Move over, Anne Murray – Bryan Adams is Canada’s true songbird.

Thursday, January 31 was a bitterly cold night in the Forest City, but that did not stop hundreds of fans of all ages from heading out to Budweiser Gardens to see the legendary Bryan Adams. It was the artist’s second-to-last stop on the Canadian leg of his Shine A Light tour.

Adams may have traded in his blue jeans and white t-shirt of the ’80s and ’90s for a dapper suit, with his band in matching jackets, but that didn’t stop this one-man hit machine from bringing back all of the memories he has created in his career spanning 40 years and 14 albums.

Adams started the show with Ultimate Love, from his 2017 album, Ulitmate. It didn’t matter if you were unfamiliar with the words – you could sing along as the words appeared on a giant projection screen. Not every song had accompanying words, however, Summer of ’69 employed the same technique – even though they were completely unnecessary as the crowd sang the first verse unprompted and without error, much to the visible delight of Adams.

For me, I was born in the ’80s and came of age in the ’90s, so getting to hear the bangers of my youth like Run To You, Somebody, the aforementioned Summer of ’69, and Baby When You’re Gone had me bouncing around in my seat and on my feet.

Then came the power ballads. Heaven. Please Forgive Me. EVERYTHING I DO (I DO IT FOR YOU)

I felt the urge to slow dance grade school-style – awkwardly swaying at arms length, trying not to make eye contact, while keeping a watermelon’s distance between you and your partner (or leaving room for the Holy Spirit if you went to Catholic school).

I could tell I wasn’t alone catching all the nostalgic feelings in the crowd. At times the crowd was almost as loud as the band, singing along with the hits from the beginning of the show to the encore-closing number, All For One.

I’d even go as far as to say that Bryan Adams didn’t need to sing his hits himself. The enthusiasm and energy of the audience was high enough (and well-versed enough in his catalogue of songs to do it themselves).

I’m glad he didn’t choose this option though – that man has the voice of an angel.

Adams is not just a very talented musician and songwriter. His showmanship is top-notch as well. Putting microphone stands on either corner of the very large stage so he could go from centre, to left, to right to sing to the crowd made a venue as large as Budweiser Gardens feel as intimate a venue as your local pub.

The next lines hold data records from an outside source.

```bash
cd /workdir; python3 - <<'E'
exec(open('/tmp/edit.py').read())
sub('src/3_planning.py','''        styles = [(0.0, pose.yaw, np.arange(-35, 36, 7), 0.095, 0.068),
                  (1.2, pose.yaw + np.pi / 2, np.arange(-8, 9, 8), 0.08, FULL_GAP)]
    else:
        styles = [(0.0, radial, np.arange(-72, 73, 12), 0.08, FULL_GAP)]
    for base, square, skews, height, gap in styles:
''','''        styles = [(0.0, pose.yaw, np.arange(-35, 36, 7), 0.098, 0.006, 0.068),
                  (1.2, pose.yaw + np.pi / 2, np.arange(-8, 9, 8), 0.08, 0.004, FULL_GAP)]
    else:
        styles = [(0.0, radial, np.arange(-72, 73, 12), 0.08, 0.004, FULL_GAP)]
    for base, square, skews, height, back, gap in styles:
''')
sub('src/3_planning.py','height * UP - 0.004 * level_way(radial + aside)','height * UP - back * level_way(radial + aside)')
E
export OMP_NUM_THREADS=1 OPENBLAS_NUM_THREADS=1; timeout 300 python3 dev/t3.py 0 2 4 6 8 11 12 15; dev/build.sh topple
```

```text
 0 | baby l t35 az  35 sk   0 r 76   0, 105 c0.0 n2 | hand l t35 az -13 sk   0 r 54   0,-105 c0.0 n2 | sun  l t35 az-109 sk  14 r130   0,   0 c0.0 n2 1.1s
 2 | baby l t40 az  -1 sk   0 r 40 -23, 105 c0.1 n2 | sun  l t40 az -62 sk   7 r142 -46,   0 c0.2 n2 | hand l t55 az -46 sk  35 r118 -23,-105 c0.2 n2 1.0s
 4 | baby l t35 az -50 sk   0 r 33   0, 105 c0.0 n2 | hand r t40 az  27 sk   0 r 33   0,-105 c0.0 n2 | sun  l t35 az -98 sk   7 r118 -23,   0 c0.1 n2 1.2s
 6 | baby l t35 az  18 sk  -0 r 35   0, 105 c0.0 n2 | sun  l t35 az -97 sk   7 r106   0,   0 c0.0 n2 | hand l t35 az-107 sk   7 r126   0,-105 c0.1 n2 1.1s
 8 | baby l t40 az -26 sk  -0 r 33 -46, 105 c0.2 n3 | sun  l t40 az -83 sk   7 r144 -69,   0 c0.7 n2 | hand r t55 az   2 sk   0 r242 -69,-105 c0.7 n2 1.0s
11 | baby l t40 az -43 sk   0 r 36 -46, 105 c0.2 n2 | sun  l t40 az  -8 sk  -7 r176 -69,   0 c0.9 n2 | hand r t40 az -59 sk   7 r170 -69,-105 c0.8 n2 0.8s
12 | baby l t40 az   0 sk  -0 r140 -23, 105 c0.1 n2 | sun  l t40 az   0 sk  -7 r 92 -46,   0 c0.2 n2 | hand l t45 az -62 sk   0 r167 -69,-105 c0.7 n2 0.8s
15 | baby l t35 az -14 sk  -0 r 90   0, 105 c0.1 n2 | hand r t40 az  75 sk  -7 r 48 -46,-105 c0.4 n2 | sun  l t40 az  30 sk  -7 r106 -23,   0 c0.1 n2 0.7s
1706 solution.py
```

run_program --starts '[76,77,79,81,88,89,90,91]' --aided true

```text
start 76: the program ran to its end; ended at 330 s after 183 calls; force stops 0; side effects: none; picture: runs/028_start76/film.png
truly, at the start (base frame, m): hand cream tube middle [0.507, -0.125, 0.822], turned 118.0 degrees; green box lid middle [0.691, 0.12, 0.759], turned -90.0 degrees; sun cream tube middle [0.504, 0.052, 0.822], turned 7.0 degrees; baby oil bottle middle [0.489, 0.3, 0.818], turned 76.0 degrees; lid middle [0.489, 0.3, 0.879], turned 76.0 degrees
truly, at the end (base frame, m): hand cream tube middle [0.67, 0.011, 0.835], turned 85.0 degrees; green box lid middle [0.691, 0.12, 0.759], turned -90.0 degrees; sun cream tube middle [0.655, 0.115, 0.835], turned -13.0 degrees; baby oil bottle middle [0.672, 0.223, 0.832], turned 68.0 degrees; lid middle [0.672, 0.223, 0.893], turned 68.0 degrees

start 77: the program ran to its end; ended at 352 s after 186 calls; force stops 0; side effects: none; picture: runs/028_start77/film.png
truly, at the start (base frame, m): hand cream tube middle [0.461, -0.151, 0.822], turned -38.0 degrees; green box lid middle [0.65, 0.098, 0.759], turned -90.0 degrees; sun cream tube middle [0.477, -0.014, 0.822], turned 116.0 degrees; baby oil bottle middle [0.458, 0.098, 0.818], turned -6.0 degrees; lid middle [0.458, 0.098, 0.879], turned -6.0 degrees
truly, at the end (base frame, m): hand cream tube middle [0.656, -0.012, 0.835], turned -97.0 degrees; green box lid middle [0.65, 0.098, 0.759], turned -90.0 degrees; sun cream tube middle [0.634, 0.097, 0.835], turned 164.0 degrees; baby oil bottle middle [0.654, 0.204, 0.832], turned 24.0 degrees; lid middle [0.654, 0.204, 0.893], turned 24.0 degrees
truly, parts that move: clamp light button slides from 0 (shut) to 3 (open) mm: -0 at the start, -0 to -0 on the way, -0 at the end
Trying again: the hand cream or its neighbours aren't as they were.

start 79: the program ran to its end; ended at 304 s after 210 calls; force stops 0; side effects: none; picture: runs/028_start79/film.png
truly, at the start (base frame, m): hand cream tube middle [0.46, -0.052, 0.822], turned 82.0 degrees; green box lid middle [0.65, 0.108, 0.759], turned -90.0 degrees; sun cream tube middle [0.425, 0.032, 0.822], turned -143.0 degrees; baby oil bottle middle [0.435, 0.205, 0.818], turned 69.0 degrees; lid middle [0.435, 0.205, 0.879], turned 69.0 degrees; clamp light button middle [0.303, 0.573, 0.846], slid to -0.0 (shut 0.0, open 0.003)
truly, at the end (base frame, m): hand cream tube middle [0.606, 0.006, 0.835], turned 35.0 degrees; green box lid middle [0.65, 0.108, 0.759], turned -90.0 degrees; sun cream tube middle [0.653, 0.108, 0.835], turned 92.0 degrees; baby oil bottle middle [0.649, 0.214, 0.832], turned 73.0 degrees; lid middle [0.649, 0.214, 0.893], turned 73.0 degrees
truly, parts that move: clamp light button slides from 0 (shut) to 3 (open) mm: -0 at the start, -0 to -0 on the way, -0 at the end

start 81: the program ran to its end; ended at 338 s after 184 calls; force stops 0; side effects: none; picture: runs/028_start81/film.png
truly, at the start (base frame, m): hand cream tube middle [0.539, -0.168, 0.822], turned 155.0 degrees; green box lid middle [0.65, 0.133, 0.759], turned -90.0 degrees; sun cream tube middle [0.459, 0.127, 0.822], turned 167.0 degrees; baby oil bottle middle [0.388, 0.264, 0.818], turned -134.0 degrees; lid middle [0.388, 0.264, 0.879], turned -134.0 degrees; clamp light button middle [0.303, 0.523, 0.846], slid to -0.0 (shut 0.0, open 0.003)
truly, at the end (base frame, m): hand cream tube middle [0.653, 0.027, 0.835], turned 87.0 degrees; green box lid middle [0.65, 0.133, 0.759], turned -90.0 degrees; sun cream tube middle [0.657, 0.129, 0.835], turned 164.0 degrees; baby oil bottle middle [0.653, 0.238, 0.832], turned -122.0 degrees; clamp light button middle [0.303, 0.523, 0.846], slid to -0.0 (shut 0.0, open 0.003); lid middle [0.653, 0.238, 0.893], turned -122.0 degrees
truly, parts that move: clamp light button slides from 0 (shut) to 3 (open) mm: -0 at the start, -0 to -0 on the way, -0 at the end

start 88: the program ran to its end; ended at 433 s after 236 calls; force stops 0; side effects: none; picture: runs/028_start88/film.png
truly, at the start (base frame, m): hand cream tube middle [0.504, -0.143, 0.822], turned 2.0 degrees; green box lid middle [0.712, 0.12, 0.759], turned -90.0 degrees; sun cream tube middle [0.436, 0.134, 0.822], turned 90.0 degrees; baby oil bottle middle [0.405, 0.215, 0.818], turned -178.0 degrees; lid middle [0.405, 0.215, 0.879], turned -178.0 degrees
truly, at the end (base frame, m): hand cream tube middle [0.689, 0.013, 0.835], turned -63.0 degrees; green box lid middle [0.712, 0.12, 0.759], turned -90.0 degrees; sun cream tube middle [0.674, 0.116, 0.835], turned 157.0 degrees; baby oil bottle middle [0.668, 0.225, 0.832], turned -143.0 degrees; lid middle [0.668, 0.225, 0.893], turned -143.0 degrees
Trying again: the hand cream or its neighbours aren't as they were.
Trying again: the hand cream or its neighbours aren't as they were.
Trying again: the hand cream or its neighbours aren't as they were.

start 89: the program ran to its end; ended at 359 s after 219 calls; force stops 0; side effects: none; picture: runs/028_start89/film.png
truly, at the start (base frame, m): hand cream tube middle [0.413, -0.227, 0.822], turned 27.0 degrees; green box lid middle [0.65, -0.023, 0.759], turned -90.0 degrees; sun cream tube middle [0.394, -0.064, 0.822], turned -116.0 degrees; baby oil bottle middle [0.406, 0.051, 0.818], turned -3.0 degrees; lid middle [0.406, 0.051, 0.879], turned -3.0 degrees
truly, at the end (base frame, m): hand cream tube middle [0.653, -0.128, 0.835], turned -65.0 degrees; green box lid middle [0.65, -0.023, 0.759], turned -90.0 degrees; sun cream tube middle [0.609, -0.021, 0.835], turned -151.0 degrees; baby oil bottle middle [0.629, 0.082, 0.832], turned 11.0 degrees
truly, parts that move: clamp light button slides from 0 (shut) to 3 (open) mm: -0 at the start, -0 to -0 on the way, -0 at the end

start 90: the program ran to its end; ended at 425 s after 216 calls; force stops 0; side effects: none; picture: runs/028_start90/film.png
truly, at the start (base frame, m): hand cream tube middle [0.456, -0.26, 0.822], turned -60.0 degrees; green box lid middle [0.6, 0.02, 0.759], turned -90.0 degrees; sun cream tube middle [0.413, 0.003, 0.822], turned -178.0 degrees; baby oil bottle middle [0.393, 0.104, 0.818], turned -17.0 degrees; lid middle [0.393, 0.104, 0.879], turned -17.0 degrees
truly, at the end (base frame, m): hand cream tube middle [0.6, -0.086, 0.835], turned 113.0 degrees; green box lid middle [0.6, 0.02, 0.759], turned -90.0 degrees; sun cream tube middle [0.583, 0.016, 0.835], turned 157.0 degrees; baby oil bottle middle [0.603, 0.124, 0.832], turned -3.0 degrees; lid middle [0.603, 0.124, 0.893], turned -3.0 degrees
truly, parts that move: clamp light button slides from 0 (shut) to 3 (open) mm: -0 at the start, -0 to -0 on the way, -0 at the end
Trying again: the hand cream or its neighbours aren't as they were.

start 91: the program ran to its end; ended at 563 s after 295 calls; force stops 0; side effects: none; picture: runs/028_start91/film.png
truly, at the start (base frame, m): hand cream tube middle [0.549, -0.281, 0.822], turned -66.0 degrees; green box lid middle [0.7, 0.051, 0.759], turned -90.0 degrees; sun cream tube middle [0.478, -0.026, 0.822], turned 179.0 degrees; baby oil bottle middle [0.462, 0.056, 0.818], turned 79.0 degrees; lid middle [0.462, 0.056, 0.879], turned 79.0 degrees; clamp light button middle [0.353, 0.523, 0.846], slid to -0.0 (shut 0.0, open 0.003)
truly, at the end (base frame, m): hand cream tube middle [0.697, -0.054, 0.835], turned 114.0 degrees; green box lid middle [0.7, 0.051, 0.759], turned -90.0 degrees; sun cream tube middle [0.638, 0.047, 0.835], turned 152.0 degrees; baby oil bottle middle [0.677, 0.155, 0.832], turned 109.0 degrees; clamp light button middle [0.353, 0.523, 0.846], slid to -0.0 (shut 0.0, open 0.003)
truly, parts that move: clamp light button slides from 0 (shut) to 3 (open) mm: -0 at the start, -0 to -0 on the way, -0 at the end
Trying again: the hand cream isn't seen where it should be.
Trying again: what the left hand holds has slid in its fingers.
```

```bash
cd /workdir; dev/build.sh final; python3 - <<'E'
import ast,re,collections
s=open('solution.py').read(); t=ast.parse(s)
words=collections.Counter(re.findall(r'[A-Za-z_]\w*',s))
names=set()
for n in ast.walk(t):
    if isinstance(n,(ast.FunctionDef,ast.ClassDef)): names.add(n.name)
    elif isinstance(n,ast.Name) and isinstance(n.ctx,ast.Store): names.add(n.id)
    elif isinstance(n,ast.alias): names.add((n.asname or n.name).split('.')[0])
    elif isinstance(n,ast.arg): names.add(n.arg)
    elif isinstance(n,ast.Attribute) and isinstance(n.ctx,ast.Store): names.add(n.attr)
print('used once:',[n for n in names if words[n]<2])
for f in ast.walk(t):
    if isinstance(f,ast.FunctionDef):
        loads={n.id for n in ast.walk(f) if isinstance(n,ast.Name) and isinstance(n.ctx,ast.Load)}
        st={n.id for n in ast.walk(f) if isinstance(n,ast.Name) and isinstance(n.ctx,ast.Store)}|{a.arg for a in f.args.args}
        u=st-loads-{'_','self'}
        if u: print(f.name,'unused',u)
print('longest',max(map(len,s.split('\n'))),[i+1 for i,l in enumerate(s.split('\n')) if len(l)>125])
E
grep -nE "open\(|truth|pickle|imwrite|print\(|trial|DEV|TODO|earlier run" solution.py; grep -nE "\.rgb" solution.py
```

Not to mention the camaraderie with his bandmates making for a tight show with lots of musical flare to boot. Adams had the audience eating out of the palm of his hand from start to finish, following his requests for sing-alongs, commiserating about the cold snap/polar vortex, and getting out their phone lights for a truly spectacular display.

Overall, the show itself was a perfect mix of old familiar and rocking new material. The crowd spanned in age from those in single digits to seniors – all of whom seemed to collectively agree that this was a good show (judging by cheers and people on their feet).

Bryan Adams is also giving back on this tour. For every ticket purchased, DHL logistics in partnership with Bryan Adams will plant one tree. With 80 shows on this tour, that’s a lot of trees. How fitting that the Forest city was among the stops.